De rechtbank heeft in haar beslissing ook aandacht besteed aan de buitengerechtelijke incassokosten en de beslagkosten, die eveneens aan [eiser] zijn toegewezen. Dit vonnis benadrukt het belang van het voldoen aan bouwnormen en de verplichtingen van aannemers om adequate informatie te verstrekken aan opdrachtgevers.

Uitspraak

RECHTBANK Noord-Holland

Civiel recht
Zittingsplaats Haarlem
Zaaknummer: C/15/335249 / HA ZA 23-2
Vonnis van 13 maart 2024 (bij vervroeging)
in de zaak van
[eiser],
te [plaats], gemeente [gemeente],
eisende partij in conventie,
verwerende partij in reconventie,
hierna te noemen: [eiser],
advocaat: mr. F. Dijkslag te Amersfoort,
tegen
[gedaagde], h.o.d.n. [bedrijf],
te [plaats],
gedaagde partij in conventie,
eisende partij in reconventie,
hierna te noemen: [gedaagde],
advocaat: mr. A. Ramsaroep te ’s-Gravenhage.

1.De zaak in het kort

1.1.
[eiser] is in het tussenvonnis van 27 september 2023 (hierna: het tussenvonnis) op de voet van artikel 22 Rv bevolen om bij akte zijn stelling toe te lichten dat het niveau van NEN 8700 in geval van een uitbouw als de onderhavige, overeenkomt met de norm van NEN-EN 1990 Eurocode 0, NEN-EN 1991 Eurocode 1 en NEN-EN 1993 Eurocode 2. Naar aanleiding van de over en weer genomen aktes, is de rechtbank van oordeel dat [eiser] zijn stelling dat de uitbouw niet aan de geldende normen voldoet voldoende heeft onderbouwd en [gedaagde] deze onvoldoende gemotiveerd heeft betwist. Daarmee is vast komen te staan dat de constructeur aan de juiste normen heeft getoetst en dat de constructie van de uitbouw van opdracht 1 niet voldoet. Gelet op het verzuim van [gedaagde] (r.o. 5.13 tot en met 5.16 van het tussenvonnis), heeft [eiser] opdracht 1 daarom rechtsgeldig ontbonden.
1.2.
[gedaagde] is in het tussenvonnis op de voet van artikel 22 Rv bevolen om feitelijke gegevens te verstrekken en daarmee aanknopingspunten voor [eiser] op grond waarvan de besparingen voor opdrachten 2, 3 en 4 kunnen worden vastgesteld. Na aktewisseling is de uitkomst dat van de materiaalkosten die [gedaagde] heeft gemaakt, € 500 voor de huur van de container toewijsbaar is (want erkend), maar € 500 voor het staal niet. Wat betreft de kosten van arbeid slaagt het verweer dat [gedaagde] geen andere werkzaamheden heeft kunnen doen niet.
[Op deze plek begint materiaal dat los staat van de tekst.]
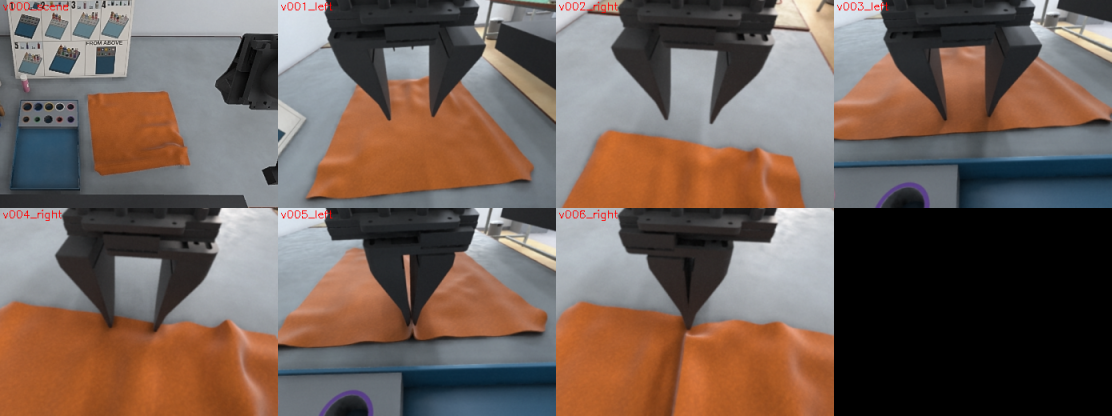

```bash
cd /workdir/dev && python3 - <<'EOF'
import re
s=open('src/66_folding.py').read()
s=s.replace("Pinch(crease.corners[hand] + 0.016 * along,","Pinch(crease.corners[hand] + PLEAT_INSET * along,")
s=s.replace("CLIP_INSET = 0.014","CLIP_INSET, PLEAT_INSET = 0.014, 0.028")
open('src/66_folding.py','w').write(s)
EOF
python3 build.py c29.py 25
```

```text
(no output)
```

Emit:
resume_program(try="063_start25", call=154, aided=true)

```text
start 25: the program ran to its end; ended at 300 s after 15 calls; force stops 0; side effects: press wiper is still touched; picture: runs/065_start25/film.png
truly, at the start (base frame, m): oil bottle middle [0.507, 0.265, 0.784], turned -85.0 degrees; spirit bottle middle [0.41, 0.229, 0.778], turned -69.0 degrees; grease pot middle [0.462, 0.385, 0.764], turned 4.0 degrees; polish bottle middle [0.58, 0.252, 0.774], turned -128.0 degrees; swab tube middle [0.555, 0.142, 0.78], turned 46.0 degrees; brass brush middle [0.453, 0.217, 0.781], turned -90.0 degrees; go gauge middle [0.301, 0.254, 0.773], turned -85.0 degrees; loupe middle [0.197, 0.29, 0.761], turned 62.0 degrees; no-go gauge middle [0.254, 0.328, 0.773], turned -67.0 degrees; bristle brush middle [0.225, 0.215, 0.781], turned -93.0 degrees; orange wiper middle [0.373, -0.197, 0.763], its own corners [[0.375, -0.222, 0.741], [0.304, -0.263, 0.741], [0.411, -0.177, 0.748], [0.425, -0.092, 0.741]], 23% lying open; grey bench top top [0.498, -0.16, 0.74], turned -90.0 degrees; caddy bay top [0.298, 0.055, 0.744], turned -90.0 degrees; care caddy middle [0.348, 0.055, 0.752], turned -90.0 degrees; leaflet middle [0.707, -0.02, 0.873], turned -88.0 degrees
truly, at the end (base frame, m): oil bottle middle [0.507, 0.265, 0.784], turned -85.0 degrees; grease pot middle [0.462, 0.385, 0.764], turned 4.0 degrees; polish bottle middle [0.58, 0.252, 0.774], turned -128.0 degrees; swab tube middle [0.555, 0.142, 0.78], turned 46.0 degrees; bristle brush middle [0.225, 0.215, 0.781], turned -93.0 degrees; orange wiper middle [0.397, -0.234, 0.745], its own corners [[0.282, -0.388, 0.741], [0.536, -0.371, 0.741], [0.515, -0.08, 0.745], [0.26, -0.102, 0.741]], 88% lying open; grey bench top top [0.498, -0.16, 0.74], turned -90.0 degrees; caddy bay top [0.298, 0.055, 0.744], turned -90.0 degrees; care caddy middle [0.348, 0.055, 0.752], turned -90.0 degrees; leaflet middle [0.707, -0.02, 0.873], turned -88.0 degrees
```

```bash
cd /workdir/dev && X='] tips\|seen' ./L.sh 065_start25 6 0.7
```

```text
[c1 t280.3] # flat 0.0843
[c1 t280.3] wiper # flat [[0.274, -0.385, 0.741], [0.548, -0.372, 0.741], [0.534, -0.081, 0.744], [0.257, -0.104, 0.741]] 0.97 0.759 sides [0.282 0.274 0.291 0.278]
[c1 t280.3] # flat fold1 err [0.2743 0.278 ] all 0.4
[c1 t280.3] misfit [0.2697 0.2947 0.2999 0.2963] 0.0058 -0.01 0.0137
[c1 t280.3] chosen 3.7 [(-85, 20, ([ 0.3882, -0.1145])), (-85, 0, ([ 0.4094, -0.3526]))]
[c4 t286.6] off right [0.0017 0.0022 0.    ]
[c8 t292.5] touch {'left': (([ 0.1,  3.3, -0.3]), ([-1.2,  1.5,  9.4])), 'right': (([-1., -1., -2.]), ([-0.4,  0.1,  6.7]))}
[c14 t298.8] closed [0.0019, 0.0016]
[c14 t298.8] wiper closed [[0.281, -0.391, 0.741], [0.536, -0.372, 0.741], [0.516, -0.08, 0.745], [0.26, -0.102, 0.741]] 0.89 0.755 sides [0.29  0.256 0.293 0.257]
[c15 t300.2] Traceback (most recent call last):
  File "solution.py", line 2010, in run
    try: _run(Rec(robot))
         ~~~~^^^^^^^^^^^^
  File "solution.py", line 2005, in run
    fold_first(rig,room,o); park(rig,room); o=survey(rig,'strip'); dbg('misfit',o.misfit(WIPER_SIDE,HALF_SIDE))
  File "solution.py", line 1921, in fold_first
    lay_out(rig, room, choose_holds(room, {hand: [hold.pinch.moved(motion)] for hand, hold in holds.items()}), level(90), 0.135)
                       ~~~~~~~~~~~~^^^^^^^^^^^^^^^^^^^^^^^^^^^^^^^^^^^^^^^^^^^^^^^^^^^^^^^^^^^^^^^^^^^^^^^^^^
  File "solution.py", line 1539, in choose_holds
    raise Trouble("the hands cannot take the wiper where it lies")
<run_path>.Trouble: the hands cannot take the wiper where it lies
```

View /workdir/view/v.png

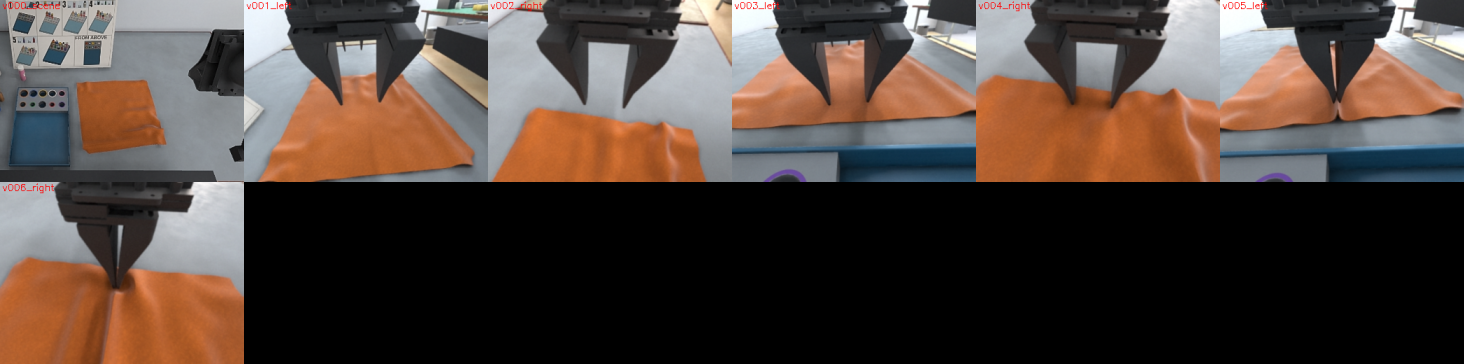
Daarnaast heeft [gedaagde] naar het oordeel van de rechtbank onvoldoende feitelijke gegevens, en daarmee aanknopingspunten voor [eiser], verstrekt op grond waarvan de besparingen op arbeidskosten kunnen worden vastgesteld.
Omdat [eiser] de toewijsbare kosten al in mindering heeft gebracht op zijn eigen vordering, hoeft hij aan [gedaagde] niets meer te betalen.
1.3.
Een en ander als overwogen in het tussenvonnis en het onderhavige vonnis leidt er toe dat de rechtbank in dit vonnis in conventie de vordering onder 1 afwijst, de overige vorderingen (grotendeels) toewijst en in reconventie de vorderingen afwijst.

2.De procedure

2.1.
Het verloop van de procedure blijkt uit:
- het tussenvonnis van 27 september 2023
- de akte uitlaten van [eiser] van 25 oktober 2023
- de akte uitlaten van [gedaagde] van 25 oktober 2023
- de akte uitlaten van [eiser] van 22 november 2023
- de akte uitlaten (Antwoordakte) van [gedaagde] van 22 november 2023
- de nadere akte uitlaten van [eiser] van 3 januari 2024
- de akte uitlaten (Antwoordakte) van [gedaagde] van 31 januari 2024.
2.2.
Ten slotte is vonnis bepaald.

3.De verdere beoordeling

in conventie en reconventie
3.1.
[eiser] verzoekt de rechtbank terug te komen op wat zij heeft overwogen in r.o. 5.23 van het tussenvonnis. De rechtbank handhaaft echter haar overwegingen over samenhang tussen de vier opdrachten. [eiser] heeft namelijk in de dagvaarding, de conclusie van antwoord in reconventie én tijdens de mondelinge behandeling zijn stelling over samenhang tussen de vier opdrachten niet, althans onvoldoende, onderbouwd. Door dit pas na de mondelinge behandeling – en buiten de instructie van de rechtbank om – in een akte toe te lichten, handelt hij in strijd met de goede procesorde. Dat [eiser] bij de dagvaarding tekeningen van de bestaande en nieuwe situatie heeft overgelegd, maakt dat niet anders, omdat samenhang tussen de opdrachten zonder nadere toelichting niet zonder meer uit de tekeningen kan worden afgeleid. Daar komt bij dat ondanks ontbinding van opdracht 1, [gedaagde] - na afronding van opdracht 1 door een derde - opdracht 2, 3 en 4 alsnog had kunnen uitvoeren. Waarom dat van [eiser] niet meer verlangd kon worden, heeft [eiser] niet onderbouwd.
3.2.
Evenmin ziet de rechtbank aanleiding om, zoals [gedaagde] heeft verzocht, terug te komen op haar overwegingen in r.o. 5.12, 5.17 en haar tussenconclusie over opdracht 1 in het tussenvonnis. De rechtbank handhaaft ook deze overwegingen en merkt naar aanleiding van hetgeen [gedaagde] in dit verband heeft gesteld nog het volgende op. Dat partijen het er niet over eens waren of de constructie van de uitbouw aan de maatstaf van goed en deugdelijk werk voldeed en dat dit in rechte nog niet vast stond, neemt niet weg dat de constructie op 12 september 2022 al niet voldeed en dat [eiser] toen uit de mededelingen van [gedaagde] kon afleiden dat [gedaagde] niet bereid was de tekortkoming te herstellen.
in conventie
Komt het niveau van NEN 8700 in het geval van een uitbouw als deze overeen met dat van NEN-EN 1990 Eurocode 0, NEN-EN 1991 Eurocode 1 en NEN-EN 1993 Eurocode 2?
3.3.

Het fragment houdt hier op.